奏 〜Fantasia for piano〜

◇◇◇

十一月三日、文化の日。
今日はいよいよ音楽祭の当日だ。

抜けるような秋晴れの空が気持ちいい。

今日の最高気温は十六度予報で、日中は薄手のコートもいらないような陽気になりそうだ。


十時から始まった音楽祭の観客席に今、私と梨奈がいる。

私達の出番は十二時十五分予定で、後三十分ほどある。

それまでは客として、音楽祭を楽しむつもり。


芸術の森野外ステージは、その名の通り、木々に囲まれた自然溢れる場所にある。

周囲には音楽と美術の関連施設が点在し、この辺一帯は市内最大の芸術スポットとなっている。

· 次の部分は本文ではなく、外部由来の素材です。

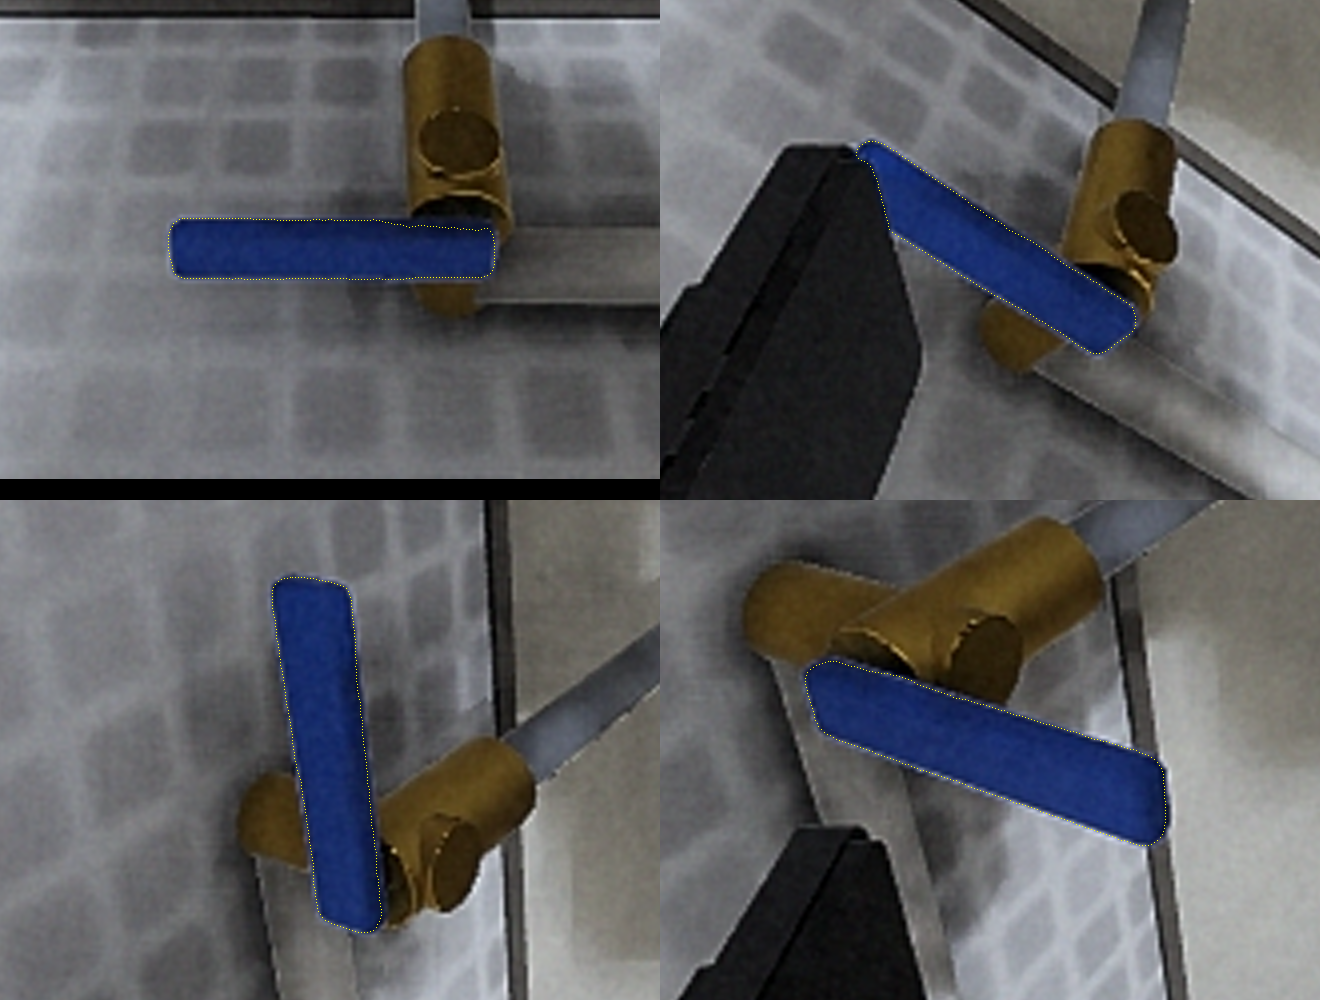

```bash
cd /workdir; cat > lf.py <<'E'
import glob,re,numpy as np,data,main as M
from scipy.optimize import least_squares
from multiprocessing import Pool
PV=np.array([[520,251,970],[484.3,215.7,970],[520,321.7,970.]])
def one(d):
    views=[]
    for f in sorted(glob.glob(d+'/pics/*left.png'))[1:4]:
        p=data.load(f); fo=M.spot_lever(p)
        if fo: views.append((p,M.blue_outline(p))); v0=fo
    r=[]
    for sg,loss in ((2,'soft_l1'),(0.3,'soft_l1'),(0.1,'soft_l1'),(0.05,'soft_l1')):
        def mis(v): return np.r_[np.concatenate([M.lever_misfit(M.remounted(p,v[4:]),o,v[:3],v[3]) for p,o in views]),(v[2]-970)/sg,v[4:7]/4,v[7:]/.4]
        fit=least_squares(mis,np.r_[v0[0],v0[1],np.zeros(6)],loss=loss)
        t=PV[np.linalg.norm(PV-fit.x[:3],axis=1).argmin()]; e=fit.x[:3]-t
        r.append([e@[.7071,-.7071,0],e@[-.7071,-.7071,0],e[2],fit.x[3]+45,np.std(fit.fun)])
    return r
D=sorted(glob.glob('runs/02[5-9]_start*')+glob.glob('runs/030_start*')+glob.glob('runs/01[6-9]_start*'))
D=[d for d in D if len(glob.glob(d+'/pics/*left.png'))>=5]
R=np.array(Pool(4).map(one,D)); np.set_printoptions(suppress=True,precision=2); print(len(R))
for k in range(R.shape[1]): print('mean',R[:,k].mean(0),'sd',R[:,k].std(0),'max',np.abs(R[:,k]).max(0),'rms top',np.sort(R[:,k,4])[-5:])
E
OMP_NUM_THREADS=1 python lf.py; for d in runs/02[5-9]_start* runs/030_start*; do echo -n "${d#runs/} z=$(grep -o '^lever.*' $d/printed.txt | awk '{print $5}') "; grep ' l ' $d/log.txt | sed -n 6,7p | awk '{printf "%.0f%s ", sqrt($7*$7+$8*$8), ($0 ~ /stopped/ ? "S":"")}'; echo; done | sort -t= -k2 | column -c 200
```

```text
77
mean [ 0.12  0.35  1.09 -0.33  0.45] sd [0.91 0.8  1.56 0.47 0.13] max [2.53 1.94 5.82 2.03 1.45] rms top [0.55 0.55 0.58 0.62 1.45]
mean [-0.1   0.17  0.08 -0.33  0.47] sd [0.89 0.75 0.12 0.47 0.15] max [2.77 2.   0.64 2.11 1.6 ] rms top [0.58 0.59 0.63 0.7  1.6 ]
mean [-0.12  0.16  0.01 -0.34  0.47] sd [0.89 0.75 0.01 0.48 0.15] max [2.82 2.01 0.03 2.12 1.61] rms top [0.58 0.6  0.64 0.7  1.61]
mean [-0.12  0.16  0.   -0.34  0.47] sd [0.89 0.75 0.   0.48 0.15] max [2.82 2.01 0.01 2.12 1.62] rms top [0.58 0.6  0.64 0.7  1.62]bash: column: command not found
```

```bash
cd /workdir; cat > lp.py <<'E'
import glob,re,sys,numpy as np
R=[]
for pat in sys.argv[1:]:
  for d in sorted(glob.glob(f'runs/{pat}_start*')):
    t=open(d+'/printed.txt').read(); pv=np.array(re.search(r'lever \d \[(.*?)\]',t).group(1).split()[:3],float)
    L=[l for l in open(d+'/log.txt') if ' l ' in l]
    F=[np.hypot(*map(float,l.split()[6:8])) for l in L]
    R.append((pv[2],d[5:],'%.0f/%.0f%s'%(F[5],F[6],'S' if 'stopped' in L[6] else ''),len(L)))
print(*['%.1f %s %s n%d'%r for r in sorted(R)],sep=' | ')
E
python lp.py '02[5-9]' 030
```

周囲の木々は紅葉も終わりを迎え、葉を落として寒そうな木もある。

でも針葉樹の割合が高いので、緑に白いステージが映えて美しい。

ステージの大きくせり出した屋根の下は五十席ほどの椅子席で、チケットが割高の指定席となっている。

屋根のない部分は、芝生の自由席。

クラシック音楽の好きな客達は持参のシートに座り、防寒対策に毛布まで用意しているお年寄りもいた。


私と梨奈も芝生の上にシートを広げて座っている。

今、演奏中なのは、梨奈の先輩が所属する市民オーケストラ。

有名なロッシーニの『ウィリアムテル序曲』の軽快なメロディに、梨奈は体を揺らしてリズムを刻み、楽しんでいた。